The Architecture of Bank Python: An Oral History of Proprietary Financial Systems

The infrastructure of major investment banks often relies on massive, proprietary ecosystems that blend general-purpose languages like Python with custom-built object stores and execution environments. These systems are designed to solve high-scale financial problems that off-the-shelf software could not handle at the time of their creation, resulting in "alternate IT realities" where developers work with tools that cannot be Googled or supported by AI.

The Core Architecture: Python and Proprietary Object Stores

Investment banks frequently build internal platforms that integrate a programming language with a global object database. A primary example is the use of Python paired with a system like "Barbara," which serves as a global object store for the entire bank.

The Role of the Object Store

In these environments, the object store (such as Barbara) acts as more than just a database; it is the central repository for application state, data, and even the system's own source code.

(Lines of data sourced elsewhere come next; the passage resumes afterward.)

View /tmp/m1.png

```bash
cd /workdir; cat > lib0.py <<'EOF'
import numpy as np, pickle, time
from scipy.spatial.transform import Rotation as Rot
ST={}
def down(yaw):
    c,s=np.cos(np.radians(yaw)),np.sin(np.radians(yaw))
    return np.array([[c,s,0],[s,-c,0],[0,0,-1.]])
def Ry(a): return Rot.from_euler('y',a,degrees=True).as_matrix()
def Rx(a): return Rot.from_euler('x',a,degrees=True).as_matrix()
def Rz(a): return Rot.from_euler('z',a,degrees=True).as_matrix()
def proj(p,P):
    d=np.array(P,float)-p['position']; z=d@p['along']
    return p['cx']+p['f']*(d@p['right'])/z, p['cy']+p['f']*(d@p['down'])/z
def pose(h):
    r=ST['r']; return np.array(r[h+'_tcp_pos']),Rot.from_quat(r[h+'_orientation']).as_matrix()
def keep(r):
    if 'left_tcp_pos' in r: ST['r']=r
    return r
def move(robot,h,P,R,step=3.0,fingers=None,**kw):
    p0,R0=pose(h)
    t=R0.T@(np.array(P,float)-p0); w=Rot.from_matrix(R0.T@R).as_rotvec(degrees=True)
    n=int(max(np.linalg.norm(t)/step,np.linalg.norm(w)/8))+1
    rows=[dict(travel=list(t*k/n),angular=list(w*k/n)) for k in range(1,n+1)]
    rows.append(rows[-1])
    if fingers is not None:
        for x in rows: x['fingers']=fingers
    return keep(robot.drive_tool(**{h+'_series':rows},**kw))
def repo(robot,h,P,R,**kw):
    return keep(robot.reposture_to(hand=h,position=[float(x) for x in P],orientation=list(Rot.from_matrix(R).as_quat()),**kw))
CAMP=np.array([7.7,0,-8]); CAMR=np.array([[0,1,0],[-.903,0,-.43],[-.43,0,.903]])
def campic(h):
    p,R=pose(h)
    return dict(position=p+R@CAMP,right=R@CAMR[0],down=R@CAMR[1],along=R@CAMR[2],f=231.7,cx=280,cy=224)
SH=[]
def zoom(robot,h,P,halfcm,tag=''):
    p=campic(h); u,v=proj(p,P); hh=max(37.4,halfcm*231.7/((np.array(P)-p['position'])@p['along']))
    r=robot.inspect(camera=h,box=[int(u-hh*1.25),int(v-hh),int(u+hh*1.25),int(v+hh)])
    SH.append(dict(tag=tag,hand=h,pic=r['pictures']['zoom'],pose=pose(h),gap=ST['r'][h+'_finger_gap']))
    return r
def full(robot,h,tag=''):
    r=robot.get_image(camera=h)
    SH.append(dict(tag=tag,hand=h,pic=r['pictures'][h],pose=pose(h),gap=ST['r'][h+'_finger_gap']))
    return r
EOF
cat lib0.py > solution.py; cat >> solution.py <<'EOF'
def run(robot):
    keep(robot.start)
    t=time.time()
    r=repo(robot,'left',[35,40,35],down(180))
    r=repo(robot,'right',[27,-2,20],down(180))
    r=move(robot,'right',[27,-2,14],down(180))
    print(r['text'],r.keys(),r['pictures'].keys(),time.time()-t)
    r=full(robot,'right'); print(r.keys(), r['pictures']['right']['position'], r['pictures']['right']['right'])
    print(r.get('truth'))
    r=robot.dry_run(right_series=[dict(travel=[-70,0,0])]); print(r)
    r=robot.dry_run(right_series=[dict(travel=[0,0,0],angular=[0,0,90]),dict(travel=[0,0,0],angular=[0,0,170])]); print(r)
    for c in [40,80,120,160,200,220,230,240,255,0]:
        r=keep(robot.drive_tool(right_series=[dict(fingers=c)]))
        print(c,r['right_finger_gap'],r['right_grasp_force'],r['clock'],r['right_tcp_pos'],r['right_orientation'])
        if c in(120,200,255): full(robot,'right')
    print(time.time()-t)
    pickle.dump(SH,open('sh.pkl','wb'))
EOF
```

• Source Code Storage: In some configurations, the source code for the system is stored within the object store itself (e.g., in a special "sourcecode" ring) rather than on a traditional disk.
• State Management: Applications often store internal state by writing dataclasses directly into the object store with minimal locking or transaction overhead.
• Global Access: These systems often feature a default "ring" or global area that allows broad access to data across the bank, though specific permissions systems are required to manage sensitive transactions.

Lineage and Influence

These Python-centric systems (such as "Alpha" at JPM or "Quartz" at Merrill) are often descendants of earlier proprietary languages. Many originated from the SecDB/Slang ecosystem at Goldman Sachs, where SecDB served as the object store and Slang was a C-like language that allowed unconventional features, such as spaces in variable names.

The Challenge of Legacy Migration in Finance

Migrating away from these proprietary systems is a historically difficult process due to the extreme risk-to-reward ratio associated with financial infrastructure.

Risk vs. Reward

Developers and architects face a significant imbalance when attempting to modernize legacy systems:

• Capped Upside: The primary benefit of a successful migration is often a promotion or professional recognition.
• High Downside: A failure during migration can lead to a huge outage that could "tank the business."

The "Big Bang" vs. Gradual Refactor

While gradual refactors are generally preferred, some financial systems are so deeply integrated that they require a "big bang" migration. This often leads to a situation where battle-tested, performant legacy systems are replaced by "shiny, new systems" that may introduce more bugs, often driven by the desire of engineers to have a more impressive resume.

Operational Realities of Proprietary Banking Tech

Working within these ecosystems creates a unique set of technical and operational constraints that are often invisible to the rest of the software industry.

Software Archaeology

Engineers often encounter components that seem redundant or inefficient by modern standards. However, these are typically the result of "software archaeology," where the code was written because a mature, off-the-shelf solution simply did not exist at the time of development.

Extreme Edge Cases

Financial systems must handle complexities that go beyond standard coding:

• Regulatory Constraints: For example, Korean trading may require servers to be physically located in Korea and traders to be licensed in Korea, even if they are operating from New York.
• Trade Breaks: Entire systems are dedicated to tracking "trade breaks" (disagreements between banks on a specific fill), some of which remain open for years due to litigation or corporate insolvency.
• Long-term Order Persistence: Some systems have historically maintained "Good Till Cancel" orders dating back decades (e.g., orders from 1997).

The "Alternate IT Reality"

Because these systems are proprietary, the skillsets developed by engineers are tied to a single company. This creates a workforce of specialists who cannot rely on external documentation, Stack Overflow, or AI assistants, as the tools they use do not exist in the public domain. This is further complicated by the lack of comprehensive documentation, making the internal knowledge transfer highly dependent on a few individuals.